I suppose, what we really need in this country is the new Gracie Fields.
My name's Ria, I drink a lot of tea.
I'm Andrew, I have about one or two cups of tea a week.
I'm Jenny Two cups of tea a week?! No wonder our wars last so long these days! You may not recognise them by this point in the programme but these are young people.
This is a focus group to find out what they think about tea or if they think about tea.
Do you think there is any way that you could do with tea what they have done with coffee? Personally, I think what they need to do is to make tea cool.
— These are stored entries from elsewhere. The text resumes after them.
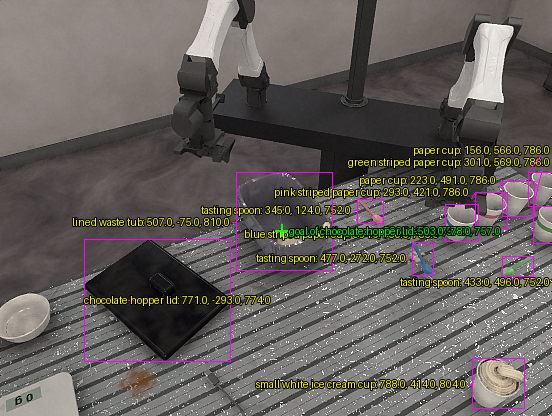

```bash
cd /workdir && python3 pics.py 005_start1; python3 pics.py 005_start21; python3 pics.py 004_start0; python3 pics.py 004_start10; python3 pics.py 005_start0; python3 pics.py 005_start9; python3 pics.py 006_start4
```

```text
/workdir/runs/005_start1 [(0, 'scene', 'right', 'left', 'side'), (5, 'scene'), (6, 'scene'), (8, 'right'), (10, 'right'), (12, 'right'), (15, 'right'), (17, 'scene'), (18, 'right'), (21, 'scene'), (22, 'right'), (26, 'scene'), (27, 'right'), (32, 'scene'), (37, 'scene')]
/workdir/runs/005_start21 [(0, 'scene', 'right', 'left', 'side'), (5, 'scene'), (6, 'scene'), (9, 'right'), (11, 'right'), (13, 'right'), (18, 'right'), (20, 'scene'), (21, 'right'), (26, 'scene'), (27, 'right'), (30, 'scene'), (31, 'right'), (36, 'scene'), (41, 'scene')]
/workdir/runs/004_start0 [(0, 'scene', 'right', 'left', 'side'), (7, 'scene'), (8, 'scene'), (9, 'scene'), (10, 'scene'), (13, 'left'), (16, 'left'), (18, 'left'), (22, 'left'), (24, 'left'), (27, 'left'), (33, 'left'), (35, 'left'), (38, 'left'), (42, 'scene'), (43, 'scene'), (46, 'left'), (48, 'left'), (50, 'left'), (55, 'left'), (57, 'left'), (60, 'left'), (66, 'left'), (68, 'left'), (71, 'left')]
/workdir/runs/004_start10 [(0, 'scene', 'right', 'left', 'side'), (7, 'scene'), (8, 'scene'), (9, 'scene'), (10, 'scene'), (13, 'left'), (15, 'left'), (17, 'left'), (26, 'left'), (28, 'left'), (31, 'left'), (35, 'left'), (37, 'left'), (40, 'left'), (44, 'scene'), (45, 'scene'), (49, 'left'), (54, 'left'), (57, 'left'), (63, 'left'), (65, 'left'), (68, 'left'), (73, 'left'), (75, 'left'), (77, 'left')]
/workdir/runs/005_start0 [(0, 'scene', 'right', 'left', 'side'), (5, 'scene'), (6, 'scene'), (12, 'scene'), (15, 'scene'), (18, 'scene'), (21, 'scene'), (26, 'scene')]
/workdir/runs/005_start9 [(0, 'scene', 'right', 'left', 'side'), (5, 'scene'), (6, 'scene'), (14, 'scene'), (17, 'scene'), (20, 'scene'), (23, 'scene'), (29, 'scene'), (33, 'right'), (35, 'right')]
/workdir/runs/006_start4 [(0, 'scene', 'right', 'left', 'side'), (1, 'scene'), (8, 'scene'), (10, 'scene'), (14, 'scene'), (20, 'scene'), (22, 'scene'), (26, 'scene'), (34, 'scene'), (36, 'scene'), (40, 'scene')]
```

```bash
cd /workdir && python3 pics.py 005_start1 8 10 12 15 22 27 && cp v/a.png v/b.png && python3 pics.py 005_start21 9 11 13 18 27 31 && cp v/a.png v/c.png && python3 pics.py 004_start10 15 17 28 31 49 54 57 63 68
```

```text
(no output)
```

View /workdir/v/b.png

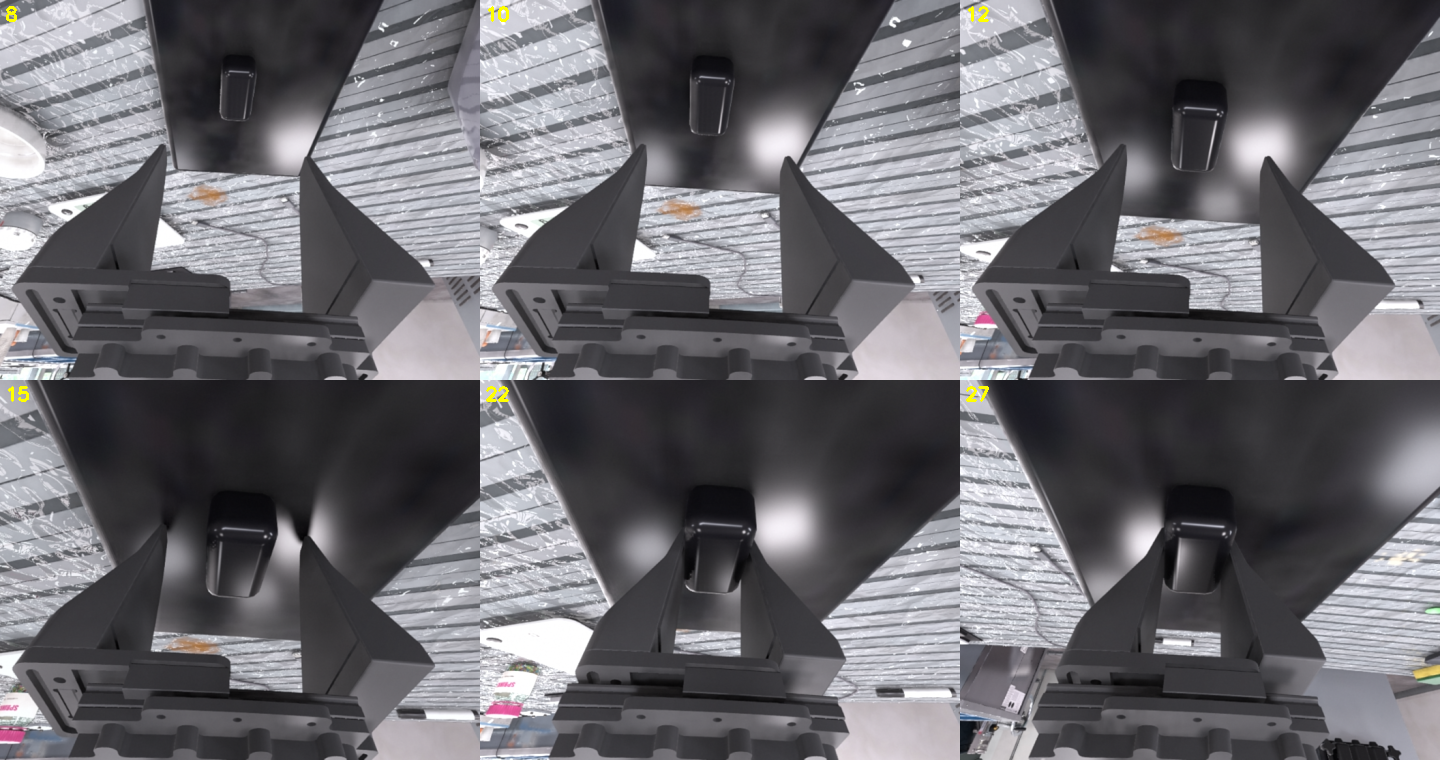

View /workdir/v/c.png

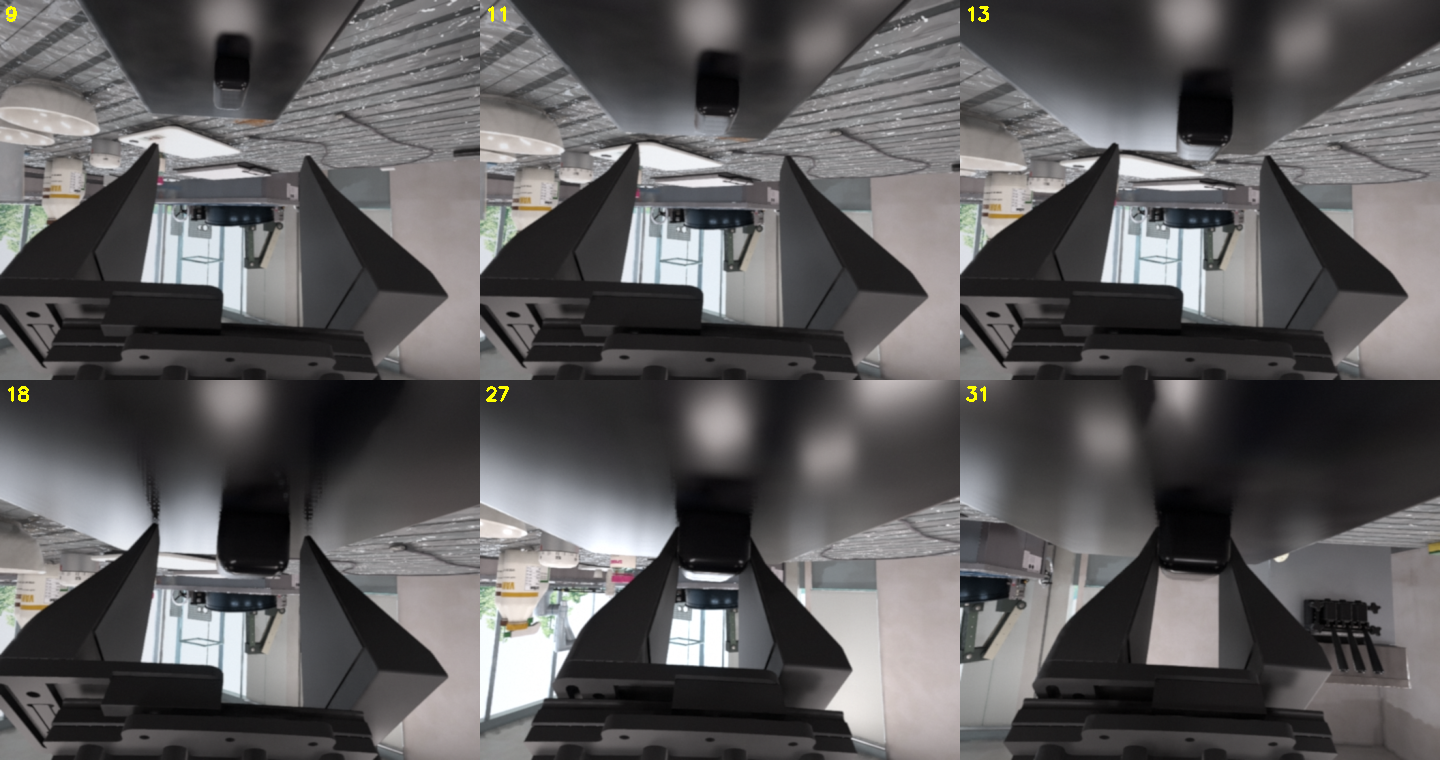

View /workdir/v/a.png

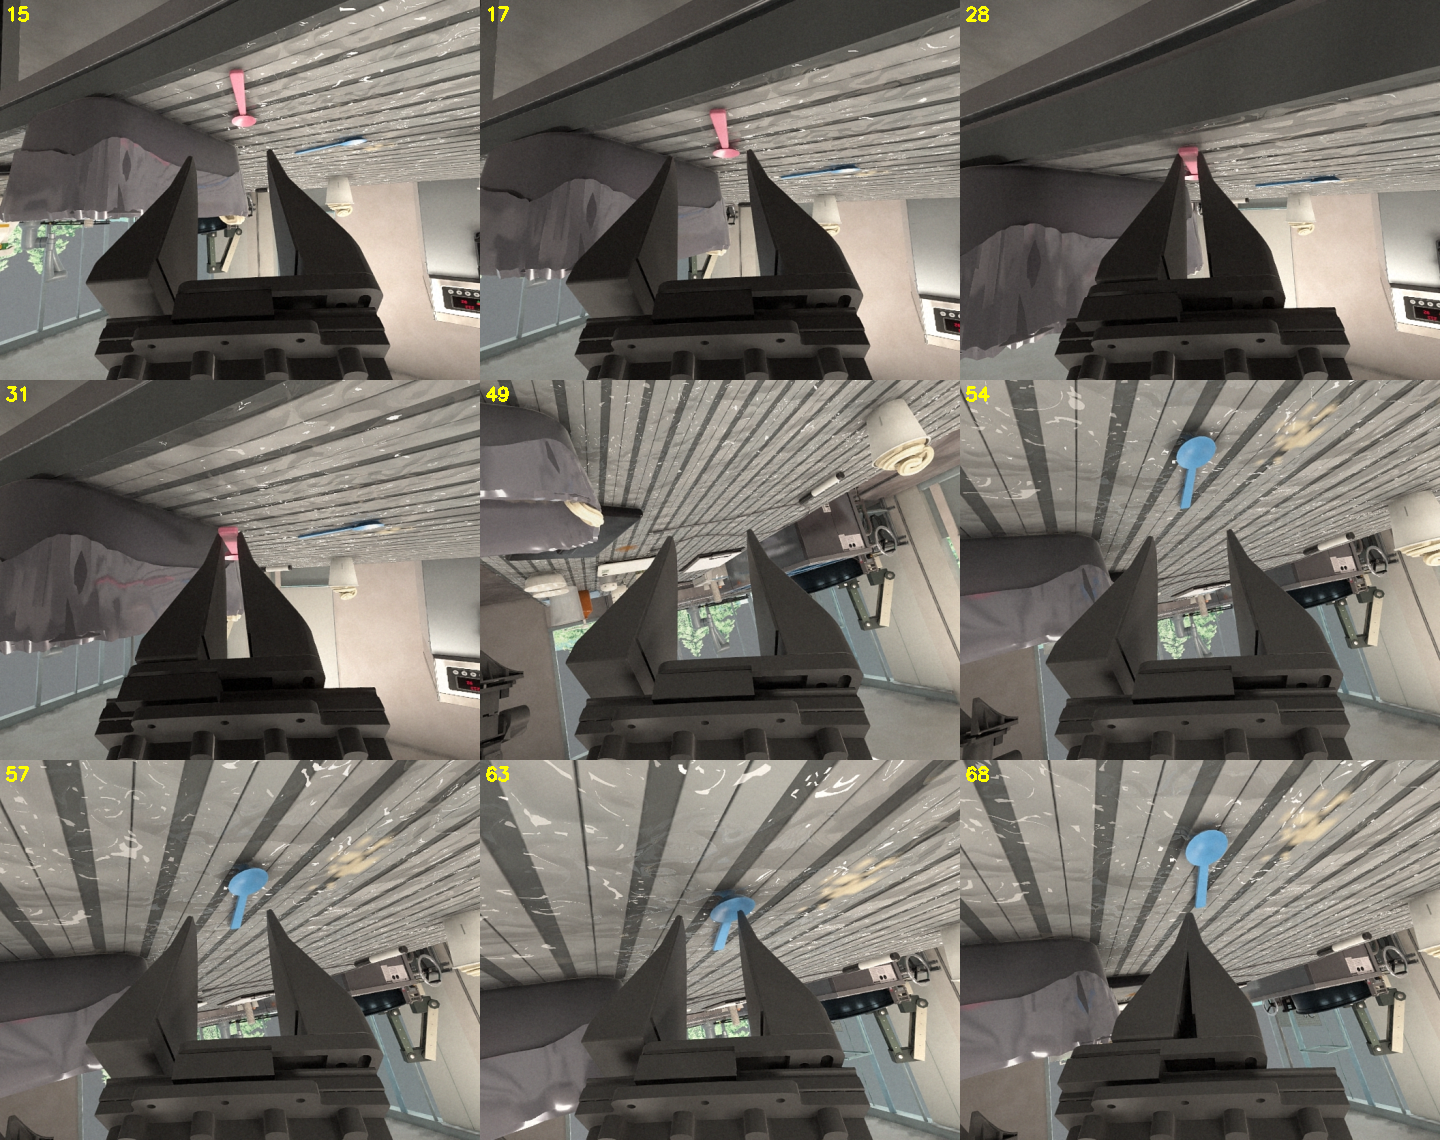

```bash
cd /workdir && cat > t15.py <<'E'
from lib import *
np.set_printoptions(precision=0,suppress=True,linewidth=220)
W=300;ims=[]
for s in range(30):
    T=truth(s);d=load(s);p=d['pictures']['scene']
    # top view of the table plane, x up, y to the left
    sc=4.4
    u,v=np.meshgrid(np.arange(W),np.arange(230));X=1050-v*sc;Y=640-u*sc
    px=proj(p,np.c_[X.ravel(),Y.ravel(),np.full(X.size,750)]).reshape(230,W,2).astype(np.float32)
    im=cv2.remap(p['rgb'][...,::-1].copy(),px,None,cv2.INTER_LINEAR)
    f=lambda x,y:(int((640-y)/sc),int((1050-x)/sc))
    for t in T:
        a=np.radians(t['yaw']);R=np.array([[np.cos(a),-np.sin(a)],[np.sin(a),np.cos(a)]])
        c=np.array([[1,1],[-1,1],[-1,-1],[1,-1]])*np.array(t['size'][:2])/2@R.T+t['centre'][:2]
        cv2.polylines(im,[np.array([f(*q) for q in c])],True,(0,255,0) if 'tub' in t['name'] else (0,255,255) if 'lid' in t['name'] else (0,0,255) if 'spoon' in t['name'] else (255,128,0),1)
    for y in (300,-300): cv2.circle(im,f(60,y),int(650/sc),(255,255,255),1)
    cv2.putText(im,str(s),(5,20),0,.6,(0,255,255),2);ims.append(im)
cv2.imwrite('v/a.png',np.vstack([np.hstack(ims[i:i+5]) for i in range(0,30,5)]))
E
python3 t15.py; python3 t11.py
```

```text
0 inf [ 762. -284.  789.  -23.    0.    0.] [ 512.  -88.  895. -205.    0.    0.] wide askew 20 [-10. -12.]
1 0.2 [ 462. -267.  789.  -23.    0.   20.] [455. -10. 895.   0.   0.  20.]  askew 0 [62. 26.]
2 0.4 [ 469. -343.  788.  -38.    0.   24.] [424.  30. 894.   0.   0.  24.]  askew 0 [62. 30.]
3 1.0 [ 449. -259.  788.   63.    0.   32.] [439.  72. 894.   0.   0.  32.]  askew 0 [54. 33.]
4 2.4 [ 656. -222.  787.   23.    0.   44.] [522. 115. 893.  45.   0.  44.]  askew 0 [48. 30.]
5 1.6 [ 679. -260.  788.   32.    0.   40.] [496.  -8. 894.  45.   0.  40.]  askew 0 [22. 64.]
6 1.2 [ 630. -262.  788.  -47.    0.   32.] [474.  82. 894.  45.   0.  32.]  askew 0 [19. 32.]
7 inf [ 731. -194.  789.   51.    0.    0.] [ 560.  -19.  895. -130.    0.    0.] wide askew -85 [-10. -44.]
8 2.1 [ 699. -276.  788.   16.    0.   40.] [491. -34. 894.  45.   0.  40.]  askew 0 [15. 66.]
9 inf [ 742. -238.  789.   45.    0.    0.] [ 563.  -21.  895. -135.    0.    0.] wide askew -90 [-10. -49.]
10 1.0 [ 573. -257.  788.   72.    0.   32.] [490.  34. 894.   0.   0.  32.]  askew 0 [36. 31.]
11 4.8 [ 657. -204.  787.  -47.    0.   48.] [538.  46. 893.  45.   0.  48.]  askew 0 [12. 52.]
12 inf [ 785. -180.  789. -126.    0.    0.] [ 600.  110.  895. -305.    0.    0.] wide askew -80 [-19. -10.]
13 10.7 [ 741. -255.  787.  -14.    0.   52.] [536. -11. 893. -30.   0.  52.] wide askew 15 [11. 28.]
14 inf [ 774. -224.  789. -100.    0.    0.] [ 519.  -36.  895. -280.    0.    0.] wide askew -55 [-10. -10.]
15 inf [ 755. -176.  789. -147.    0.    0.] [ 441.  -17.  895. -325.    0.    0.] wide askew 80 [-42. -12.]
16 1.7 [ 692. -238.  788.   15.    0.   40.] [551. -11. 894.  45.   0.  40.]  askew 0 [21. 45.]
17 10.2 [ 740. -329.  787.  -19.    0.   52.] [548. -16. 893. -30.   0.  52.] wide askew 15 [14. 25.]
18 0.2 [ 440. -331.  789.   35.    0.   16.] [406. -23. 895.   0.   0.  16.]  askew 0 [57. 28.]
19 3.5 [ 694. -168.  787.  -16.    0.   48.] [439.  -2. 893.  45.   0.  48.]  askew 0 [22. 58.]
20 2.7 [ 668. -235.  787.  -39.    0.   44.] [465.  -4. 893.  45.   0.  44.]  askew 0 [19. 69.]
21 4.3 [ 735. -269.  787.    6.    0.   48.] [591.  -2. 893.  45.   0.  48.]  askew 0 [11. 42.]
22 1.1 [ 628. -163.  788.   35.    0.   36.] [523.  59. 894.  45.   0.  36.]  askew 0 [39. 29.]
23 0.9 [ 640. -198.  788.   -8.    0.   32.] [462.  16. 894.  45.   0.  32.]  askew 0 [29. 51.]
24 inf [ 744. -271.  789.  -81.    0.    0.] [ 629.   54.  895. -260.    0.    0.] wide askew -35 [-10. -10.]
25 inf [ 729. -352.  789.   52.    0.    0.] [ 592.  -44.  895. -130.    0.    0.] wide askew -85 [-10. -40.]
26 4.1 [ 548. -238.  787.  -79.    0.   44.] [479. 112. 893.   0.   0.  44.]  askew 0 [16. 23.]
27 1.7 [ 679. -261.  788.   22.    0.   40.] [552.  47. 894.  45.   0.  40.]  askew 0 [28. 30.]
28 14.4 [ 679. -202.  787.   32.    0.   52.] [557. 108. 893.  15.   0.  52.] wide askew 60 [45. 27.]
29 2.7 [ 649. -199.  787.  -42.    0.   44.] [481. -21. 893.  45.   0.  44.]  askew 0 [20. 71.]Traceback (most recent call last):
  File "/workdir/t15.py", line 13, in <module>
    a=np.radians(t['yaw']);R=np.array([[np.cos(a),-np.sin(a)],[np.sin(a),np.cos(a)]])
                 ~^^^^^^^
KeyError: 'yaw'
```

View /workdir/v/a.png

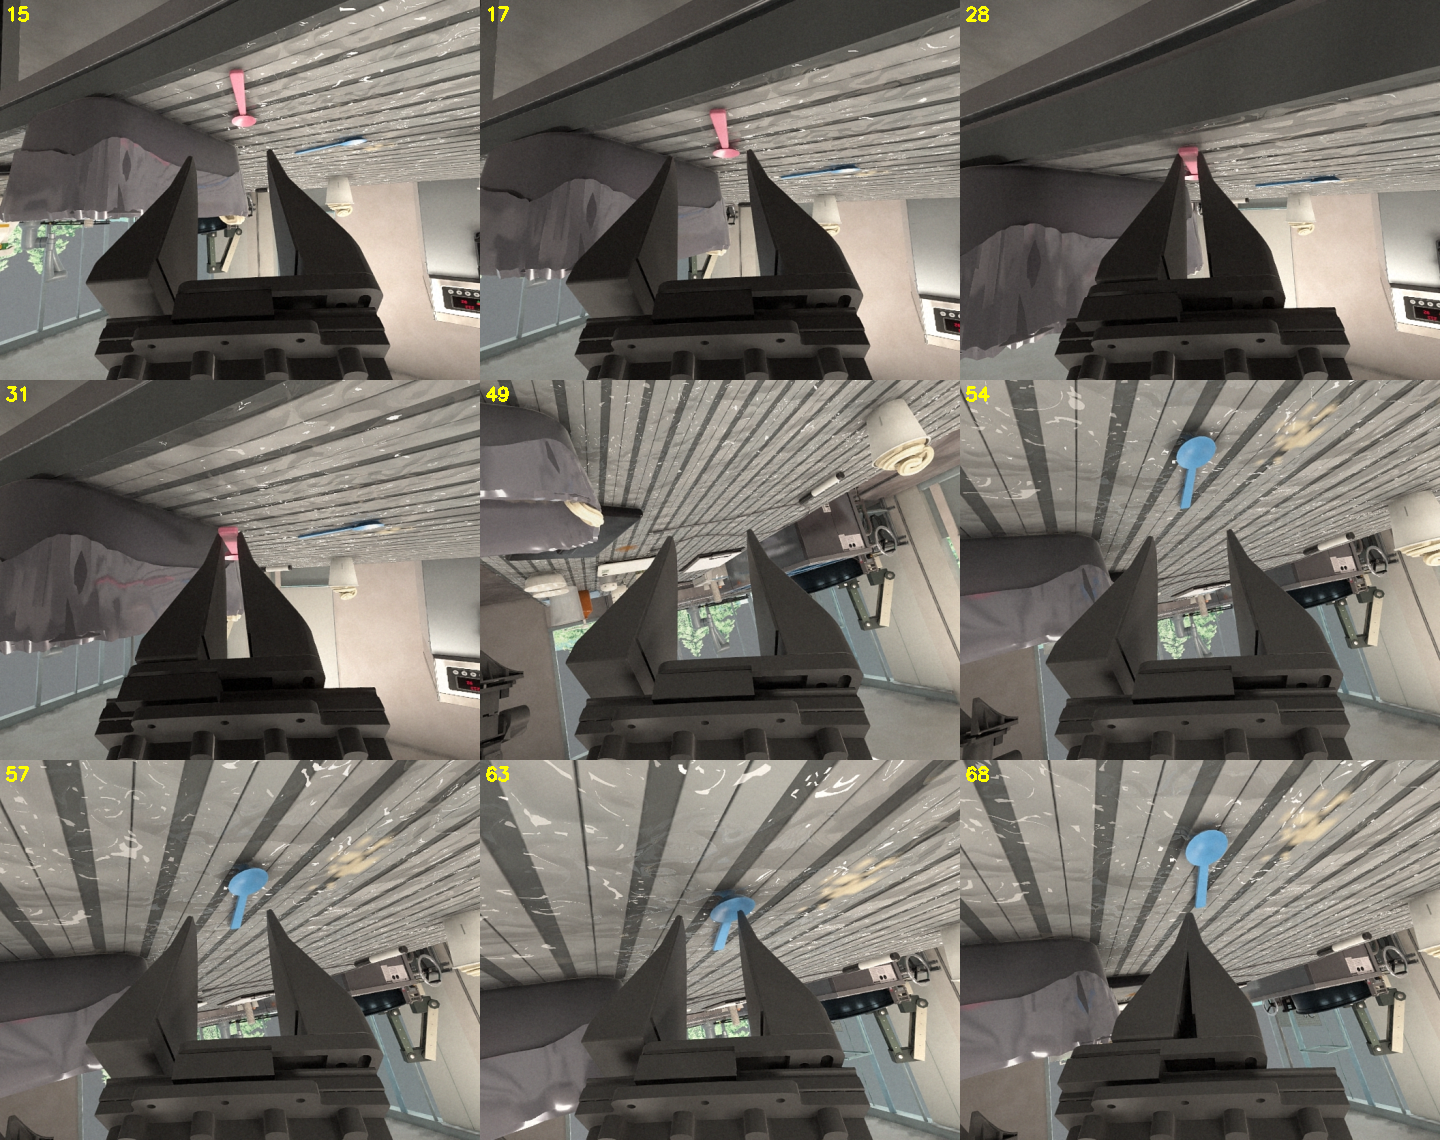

If it's embraced by somebody that you really love, would that make a difference? Yeah, if someone did a massive campaign that was very different and Lady Gaga, I think, is an example of that, I think it would change my attitude towards that.
Yeah.
No offence to Lady Gaga but, surely, tea can manage without her? I think it's still got a surprise or two up its leaves.
Hear, ye! Hear, ye! Let's not forget, this is a drink that sparked the American Revolution, that sobered up the workers, drove the British Empire and helped us see off the Nazis.
It has a 5,000-year history - it changed history.
We loved it so much we were prepared to travel half way round the world to get it.
I don't think tea is finished yet.
If a terrible iced bun you can buy for 20p at the school fair can reinvent itself as a four quid cup cake, then surely a brilliant, living plant, like tea, can keep a place in our lives.
I mean, I don't know what - maybe as a gel you rub on or if we can implant it under our skin, like a contraceptive, or maybe, more likely, we'll all be too poor to afford these fancy coffees and we'll end up back round the kitchen table, making our own beverages.
Whatever.
I think that somewhere, someone will always be having a nice cup of tea.